Code Generation Rules (Python)
- Never hardcode credentials; use env vars (
.env) and document required variables.
- Prefer
python -m venv .venv and pinned deps for reproducibility.
- When editing requirements.txt, do not invent pytidb versions, use an unpinned pytidb by default unless the user explicitly requests it and the version has been verified to exist.
- Keep examples minimal and runnable; avoid framework-specific assumptions unless the user asks.
- Use parameterized SQL for any dynamic value (SQL injection safety).
- For interactive environments, avoid “table already defined” errors (use
extend_existing / open_table / if rows()==0 patterns).
Available Guides
Each guide is a self-contained walkthrough with a checklist and phases:
guides/quickstart.md — one-file “connect → create table → insert → vector search”
guides/search.md — vector / full-text / hybrid: when to use which, plus gotchas
guides/demos.md — examples playbook (vector/hybrid/image)
guides/agent-apps.md — agent-ish examples (RAG / memory / text2sql)
guides/troubleshooting.md — connection, TLS, embedding, and index/search issues
guides/custom-embedding.md — implement a custom embedding function (example: BGE-M3)

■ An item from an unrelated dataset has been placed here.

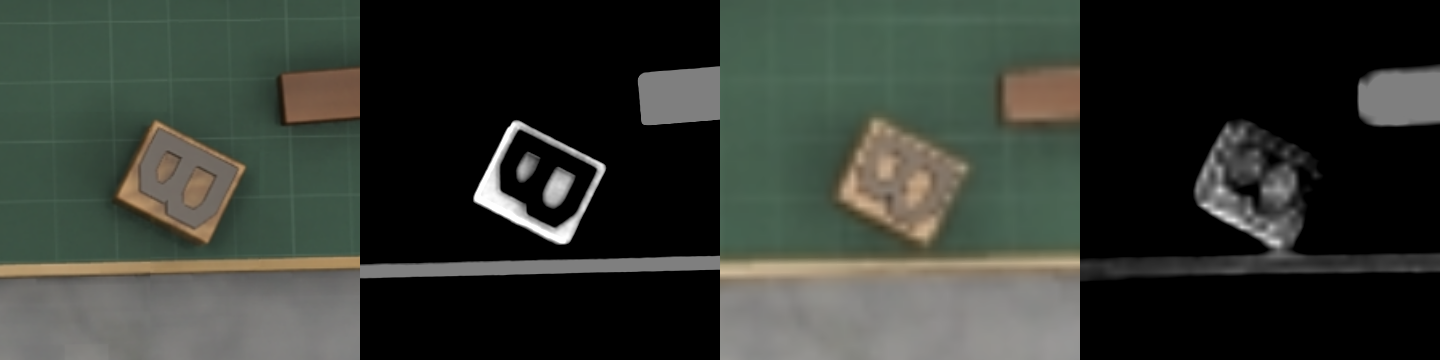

I’ll infer your intent (CRUD vs search vs “agent app”), then point you to the smallest guide and template set that gets you running.
Templates & Scripts
Each template is a complete file you can copy into your project. Choose the smallest one that matches your goal.
Core usage
templates/quickstart.py — minimal end-to-end: connect → create table → insert → vector search
templates/crud.py — basic table modeling + CRUD lifecycle (create/truncate/insert/query/update/delete)
templates/auto_embedding.py — auto embedding with pluggable providers (env-driven)
templates/vector_search.py — vector search example (optional metadata filter + threshold)
templates/hybrid_search.py — hybrid search example (FullTextField + vector field) with fused scoring
Image search
templates/image_search.py — image-to-image or text-to-image search (requires multimodal embedding + Pillow)
templates/image_search_data_loader.py — loads Oxford Pets dataset into TiDB (used by image_search.py)
Custom embeddings
templates/custom_embedding_function.py — example BaseEmbeddingFunction implementation (BGE-M3 via FlagEmbedding)
templates/custom_embedding.py — uses the custom embedder with auto embedding + vector search
Agent-ish examples
templates/rag.py — minimal RAG: retrieve via vector search, then generate via local LLM (Ollama via LiteLLM)
templates/memory_lib.py — reusable “memory” library (extract facts → store → retrieve)
templates/memory.py — CLI memory chat example using memory_lib.py
templates/text2sql.py — interactive Text2SQL (generates SQL via OpenAI; asks before executing)
Scripts
scripts/validate_connection.py — quick connection + SELECT 1 smoke test (supports params or DATABASE_URL)
Related Skills
tidbx — provision/manage TiDB Cloud (TiDB X) clusters
Workflow
I will:
- Confirm your TiDB deployment (Cloud Starter vs self-managed) and how you want to connect (params vs
DATABASE_URL).
- Help you set env vars, validate the connection, and choose the right path:
- CRUD/table modeling
- vector/full-text/hybrid search (and embedding provider)
- example templates
- Generate the minimal set of files and commands to get you running.